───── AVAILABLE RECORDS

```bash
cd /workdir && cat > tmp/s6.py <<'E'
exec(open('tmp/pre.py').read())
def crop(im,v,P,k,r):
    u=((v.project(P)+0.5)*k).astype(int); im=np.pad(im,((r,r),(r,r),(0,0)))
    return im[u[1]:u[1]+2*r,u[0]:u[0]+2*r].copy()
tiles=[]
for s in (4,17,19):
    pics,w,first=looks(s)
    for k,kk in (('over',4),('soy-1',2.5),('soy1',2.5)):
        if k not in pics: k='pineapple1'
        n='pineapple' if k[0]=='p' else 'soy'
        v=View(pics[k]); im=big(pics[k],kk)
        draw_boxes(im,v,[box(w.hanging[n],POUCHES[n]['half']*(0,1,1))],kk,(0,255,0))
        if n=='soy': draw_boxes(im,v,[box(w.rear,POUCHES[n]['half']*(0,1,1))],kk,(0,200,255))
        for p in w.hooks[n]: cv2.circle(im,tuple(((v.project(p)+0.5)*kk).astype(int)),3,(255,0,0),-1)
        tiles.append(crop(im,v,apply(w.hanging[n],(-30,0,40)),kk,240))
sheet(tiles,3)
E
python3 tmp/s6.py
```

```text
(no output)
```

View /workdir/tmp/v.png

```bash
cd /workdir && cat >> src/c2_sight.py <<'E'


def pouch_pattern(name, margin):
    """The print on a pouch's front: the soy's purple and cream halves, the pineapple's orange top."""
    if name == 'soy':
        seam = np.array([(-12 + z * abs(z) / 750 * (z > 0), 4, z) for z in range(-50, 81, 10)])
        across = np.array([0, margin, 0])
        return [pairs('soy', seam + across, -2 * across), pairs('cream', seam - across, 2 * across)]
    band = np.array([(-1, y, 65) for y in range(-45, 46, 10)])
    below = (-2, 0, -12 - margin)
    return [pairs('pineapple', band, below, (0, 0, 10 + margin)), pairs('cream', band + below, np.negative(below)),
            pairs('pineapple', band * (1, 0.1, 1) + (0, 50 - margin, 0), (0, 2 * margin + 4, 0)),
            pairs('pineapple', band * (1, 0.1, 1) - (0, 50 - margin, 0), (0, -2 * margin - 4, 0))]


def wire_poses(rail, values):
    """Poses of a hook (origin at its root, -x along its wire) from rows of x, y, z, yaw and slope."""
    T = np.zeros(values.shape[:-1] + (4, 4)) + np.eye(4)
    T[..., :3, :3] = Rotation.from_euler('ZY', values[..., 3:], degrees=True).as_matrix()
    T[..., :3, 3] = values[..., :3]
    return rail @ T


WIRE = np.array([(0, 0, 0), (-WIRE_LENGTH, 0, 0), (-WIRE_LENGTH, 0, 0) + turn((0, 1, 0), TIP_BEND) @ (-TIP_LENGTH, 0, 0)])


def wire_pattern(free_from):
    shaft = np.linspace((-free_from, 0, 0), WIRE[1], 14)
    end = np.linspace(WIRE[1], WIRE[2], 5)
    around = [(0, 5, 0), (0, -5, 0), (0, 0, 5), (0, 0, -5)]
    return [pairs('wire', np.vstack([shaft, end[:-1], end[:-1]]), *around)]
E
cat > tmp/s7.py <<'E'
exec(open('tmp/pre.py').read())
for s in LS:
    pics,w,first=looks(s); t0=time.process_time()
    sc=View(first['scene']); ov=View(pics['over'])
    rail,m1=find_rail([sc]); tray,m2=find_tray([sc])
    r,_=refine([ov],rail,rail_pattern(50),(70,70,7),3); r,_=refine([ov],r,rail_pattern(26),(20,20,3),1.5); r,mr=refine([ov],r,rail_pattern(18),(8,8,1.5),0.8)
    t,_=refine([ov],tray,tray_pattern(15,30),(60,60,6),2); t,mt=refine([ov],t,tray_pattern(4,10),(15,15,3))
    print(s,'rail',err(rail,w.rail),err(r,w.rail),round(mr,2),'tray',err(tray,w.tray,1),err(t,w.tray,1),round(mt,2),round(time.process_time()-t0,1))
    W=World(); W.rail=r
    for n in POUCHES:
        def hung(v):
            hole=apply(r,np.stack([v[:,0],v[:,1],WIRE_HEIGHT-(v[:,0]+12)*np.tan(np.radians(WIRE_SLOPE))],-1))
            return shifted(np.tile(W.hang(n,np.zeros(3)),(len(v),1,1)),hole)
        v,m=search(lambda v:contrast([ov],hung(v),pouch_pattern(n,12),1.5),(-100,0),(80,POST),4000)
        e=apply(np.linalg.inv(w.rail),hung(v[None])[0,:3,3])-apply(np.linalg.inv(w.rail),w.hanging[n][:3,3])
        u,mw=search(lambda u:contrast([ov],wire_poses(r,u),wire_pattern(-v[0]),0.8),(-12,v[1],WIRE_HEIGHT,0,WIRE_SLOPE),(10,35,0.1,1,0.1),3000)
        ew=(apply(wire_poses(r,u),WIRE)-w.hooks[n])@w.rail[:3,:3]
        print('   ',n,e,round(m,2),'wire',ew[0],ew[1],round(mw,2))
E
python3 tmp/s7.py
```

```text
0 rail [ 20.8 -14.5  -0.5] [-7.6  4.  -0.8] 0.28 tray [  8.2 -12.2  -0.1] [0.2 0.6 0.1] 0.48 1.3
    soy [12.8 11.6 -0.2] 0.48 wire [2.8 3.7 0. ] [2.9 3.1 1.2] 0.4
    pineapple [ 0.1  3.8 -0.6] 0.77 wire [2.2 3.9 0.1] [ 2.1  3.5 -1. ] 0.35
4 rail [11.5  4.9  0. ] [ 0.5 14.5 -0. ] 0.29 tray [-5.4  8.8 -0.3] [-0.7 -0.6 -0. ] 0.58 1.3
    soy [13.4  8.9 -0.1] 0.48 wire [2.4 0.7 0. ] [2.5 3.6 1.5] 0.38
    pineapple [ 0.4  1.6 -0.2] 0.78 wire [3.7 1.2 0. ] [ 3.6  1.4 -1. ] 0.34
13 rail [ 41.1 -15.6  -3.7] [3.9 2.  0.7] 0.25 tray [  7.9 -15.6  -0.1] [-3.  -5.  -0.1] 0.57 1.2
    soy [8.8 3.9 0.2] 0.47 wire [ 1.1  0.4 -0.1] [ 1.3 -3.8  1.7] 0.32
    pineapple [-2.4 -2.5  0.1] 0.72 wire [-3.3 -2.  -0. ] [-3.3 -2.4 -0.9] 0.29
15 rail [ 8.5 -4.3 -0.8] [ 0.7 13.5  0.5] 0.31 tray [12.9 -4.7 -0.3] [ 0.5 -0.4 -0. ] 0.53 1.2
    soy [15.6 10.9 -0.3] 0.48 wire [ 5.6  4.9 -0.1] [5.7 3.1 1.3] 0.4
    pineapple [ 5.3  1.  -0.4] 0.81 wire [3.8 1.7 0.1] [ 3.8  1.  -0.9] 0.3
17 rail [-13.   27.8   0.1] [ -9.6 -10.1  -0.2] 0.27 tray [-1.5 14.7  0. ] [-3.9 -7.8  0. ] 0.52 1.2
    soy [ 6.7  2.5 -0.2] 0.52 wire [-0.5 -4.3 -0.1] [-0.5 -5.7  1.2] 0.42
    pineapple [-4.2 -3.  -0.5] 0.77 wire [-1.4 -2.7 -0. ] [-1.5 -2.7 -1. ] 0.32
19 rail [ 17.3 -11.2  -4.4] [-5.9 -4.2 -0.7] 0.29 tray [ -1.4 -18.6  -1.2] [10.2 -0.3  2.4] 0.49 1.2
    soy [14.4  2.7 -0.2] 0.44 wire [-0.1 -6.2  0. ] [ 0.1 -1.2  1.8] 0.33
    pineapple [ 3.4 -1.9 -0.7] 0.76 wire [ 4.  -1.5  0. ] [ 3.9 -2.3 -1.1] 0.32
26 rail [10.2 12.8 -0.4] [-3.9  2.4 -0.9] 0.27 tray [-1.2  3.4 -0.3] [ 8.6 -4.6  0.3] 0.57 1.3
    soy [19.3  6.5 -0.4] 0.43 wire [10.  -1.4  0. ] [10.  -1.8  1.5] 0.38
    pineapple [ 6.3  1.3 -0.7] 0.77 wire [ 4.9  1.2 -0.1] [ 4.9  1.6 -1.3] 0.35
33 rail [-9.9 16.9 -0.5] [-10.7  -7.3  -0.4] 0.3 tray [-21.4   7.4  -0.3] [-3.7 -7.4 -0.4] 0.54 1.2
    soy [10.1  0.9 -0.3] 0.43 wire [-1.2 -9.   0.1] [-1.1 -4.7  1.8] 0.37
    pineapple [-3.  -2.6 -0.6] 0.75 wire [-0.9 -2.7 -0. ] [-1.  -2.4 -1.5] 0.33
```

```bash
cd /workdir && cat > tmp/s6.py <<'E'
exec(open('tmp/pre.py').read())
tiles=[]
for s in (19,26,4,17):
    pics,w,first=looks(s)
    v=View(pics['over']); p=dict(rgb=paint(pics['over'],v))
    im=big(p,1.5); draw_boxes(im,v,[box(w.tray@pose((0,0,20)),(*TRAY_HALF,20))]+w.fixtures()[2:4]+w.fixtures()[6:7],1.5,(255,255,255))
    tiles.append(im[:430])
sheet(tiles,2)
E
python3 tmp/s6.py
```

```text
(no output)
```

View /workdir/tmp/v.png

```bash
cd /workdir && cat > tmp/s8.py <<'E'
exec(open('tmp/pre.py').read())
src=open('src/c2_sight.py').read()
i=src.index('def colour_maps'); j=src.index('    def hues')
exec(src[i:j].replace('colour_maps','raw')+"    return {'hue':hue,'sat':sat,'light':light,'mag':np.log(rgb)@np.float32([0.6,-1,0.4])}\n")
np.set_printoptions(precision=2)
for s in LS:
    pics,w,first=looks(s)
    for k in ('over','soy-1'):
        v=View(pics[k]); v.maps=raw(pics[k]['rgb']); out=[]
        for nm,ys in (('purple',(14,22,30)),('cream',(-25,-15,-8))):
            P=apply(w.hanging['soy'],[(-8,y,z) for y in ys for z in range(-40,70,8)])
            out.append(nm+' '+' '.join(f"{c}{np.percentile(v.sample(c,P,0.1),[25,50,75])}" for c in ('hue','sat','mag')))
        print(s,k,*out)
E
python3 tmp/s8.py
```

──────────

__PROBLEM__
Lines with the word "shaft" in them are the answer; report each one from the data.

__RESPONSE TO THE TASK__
    shaft = np.linspace((-free_from, 0, 0), WIRE[1], 14)
    return [pairs('wire', np.vstack([shaft, end[:-1], end[:-1]]), *around)]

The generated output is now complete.